Este pasaje es un ejemplo memorable de cómo se construye un discurso de la historia,cómo se da sentido a los hechos y cómo la historia –y buena parte del trabajo de Foucault, cuando no es archivístico– no es más que una operación literaria. Aquí se traza una parábola sobre el supuesto de que haya una «prueba decisiva» que la describe y, en función de esa trayectoria que sólo se sostiene con palabras, se diseña la evolución de la prueba que, paradójicamente, expresa nada menos que nuestra decadencia. Nominalismo extremo. Podría reprochársele a Foucault que, para dramatizar y dar realce a lo que no es más que una trouvaille, se valga de una artimaña retórica, típicamente francesa, consistente en «descubrir» un signo o una serie significativa donde no hay más que juego de palabra. Podría advertírsele que incurre en historicismo con relación a la idea de la muerte y que en cierto modo infringe las reglas de su propio método historiográfico; pero sería bastante estúpido hacerlo, la verdad sea dicha. La impronta personal es justamente lo que hace apasionante –y siempre discutible– el trabajo de los historiadores. No hacemos historia para conocer la verdad sino para aprender cómo alguien encuentra otra razón en episodios pasados, una razón que no está, o no parece mostrarse, en los hechos desnudos; y a menudo, cuando se trata de acontecimientos muy antiguos, encontrar esa razón sólo es posible por medio de la pericia o la astucia literarias.

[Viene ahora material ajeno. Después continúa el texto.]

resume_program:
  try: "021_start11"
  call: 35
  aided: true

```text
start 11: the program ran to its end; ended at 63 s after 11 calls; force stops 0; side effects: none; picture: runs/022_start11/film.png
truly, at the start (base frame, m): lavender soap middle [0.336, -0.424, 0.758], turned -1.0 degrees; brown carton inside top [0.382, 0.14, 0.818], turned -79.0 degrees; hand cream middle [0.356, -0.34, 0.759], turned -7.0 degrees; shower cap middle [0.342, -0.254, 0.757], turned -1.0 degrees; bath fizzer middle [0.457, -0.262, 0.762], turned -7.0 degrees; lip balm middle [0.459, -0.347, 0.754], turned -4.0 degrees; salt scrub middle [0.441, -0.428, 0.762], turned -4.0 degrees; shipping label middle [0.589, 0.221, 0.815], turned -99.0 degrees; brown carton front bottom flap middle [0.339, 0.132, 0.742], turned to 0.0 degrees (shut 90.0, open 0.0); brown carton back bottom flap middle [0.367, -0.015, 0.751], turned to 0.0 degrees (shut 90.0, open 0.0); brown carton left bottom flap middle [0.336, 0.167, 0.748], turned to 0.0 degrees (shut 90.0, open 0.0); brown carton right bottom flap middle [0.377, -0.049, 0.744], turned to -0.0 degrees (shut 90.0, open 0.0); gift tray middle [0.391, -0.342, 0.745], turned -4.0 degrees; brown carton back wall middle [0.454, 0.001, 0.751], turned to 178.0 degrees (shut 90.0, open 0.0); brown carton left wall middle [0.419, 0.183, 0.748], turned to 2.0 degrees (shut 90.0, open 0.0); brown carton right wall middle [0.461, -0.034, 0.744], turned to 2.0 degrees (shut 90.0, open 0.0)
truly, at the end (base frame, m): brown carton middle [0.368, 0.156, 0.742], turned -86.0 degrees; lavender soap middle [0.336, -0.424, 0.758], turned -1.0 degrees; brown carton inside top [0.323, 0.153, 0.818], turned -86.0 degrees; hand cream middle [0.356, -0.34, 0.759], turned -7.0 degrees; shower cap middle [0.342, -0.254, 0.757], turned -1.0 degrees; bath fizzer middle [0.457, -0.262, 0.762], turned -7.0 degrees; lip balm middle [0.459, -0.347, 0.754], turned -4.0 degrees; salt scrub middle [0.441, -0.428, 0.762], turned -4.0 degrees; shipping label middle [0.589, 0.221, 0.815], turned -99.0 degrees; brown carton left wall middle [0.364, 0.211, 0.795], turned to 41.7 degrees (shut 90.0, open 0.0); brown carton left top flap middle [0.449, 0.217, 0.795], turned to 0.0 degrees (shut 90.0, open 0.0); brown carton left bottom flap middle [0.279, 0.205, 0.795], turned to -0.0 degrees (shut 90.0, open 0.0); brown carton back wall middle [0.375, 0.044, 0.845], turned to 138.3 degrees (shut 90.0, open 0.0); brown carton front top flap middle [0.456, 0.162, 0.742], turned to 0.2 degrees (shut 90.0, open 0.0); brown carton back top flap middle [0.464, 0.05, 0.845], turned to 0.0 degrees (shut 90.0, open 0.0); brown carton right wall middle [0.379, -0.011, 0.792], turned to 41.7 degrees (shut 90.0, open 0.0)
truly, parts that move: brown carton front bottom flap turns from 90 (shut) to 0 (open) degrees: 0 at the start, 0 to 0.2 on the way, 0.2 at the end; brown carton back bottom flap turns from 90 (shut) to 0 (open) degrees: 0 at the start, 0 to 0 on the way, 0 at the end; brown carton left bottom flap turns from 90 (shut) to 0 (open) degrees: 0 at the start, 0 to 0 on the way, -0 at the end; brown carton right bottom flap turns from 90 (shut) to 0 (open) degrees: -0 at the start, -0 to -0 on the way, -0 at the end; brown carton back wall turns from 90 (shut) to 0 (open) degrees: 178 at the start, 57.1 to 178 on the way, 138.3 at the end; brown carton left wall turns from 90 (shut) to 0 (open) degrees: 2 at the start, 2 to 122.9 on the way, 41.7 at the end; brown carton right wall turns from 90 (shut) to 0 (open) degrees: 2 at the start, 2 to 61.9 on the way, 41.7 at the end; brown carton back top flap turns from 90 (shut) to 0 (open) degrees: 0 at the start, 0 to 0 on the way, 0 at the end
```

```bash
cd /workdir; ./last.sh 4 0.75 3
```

Sin embargo, obsérvese que la parábola descrita en el pasaje podría escribirse así:

La prueba decisiva para los filósofos de la Antigüedad era su capacidad para armonizar la condición humana con la naturaleza; en la Edad Media, para sobreponerse a la madre naturaleza satanizada; en la edad clásica, para hacer que esa matriz natural sea consistente con la ciencia; en la época moderna, para verla doblegada y a disposición de los designios humanos. Los primeros ayudaban al hombre a ser huéspedes respetuosos de la naturaleza, los últimos a devastarla.

O sea que se puede cambiar el protagonista sin tocar la serie y el sentido de una historia, que fluye de manera necesaria –y hasta trágica– y permanece tal cual. Se puede regular el grado de dramatismo de la fórmula para hacerla más o menos épatante. Lo habitual es que la mayoría de los epígonos de Foucault procedan así: con mayor o menor habilidad literaria (y he de reconocer que la mía no parece muy brillante en este ejemplo) se limitan a parafrasear los textos del maestro con absoluta indiferencia de la verdad; y, eso sí, no pisan jamás un archivo o una biblioteca. De ahí que muy a menudo su discurso no revele más que la forma en que están organizadas sus propias palabras o su destreza en cuanto a pillar a Foucault, pero sólo por la eficacia retórica de su estilo; curiosamente, lo mismo hacen sus críticos.

Total que, todos, sin excepción: el maestro, sus discípulos e innumerables epígonos foucaultianos; y los réprobos de todos ellos, en el fondo, hacen ideología.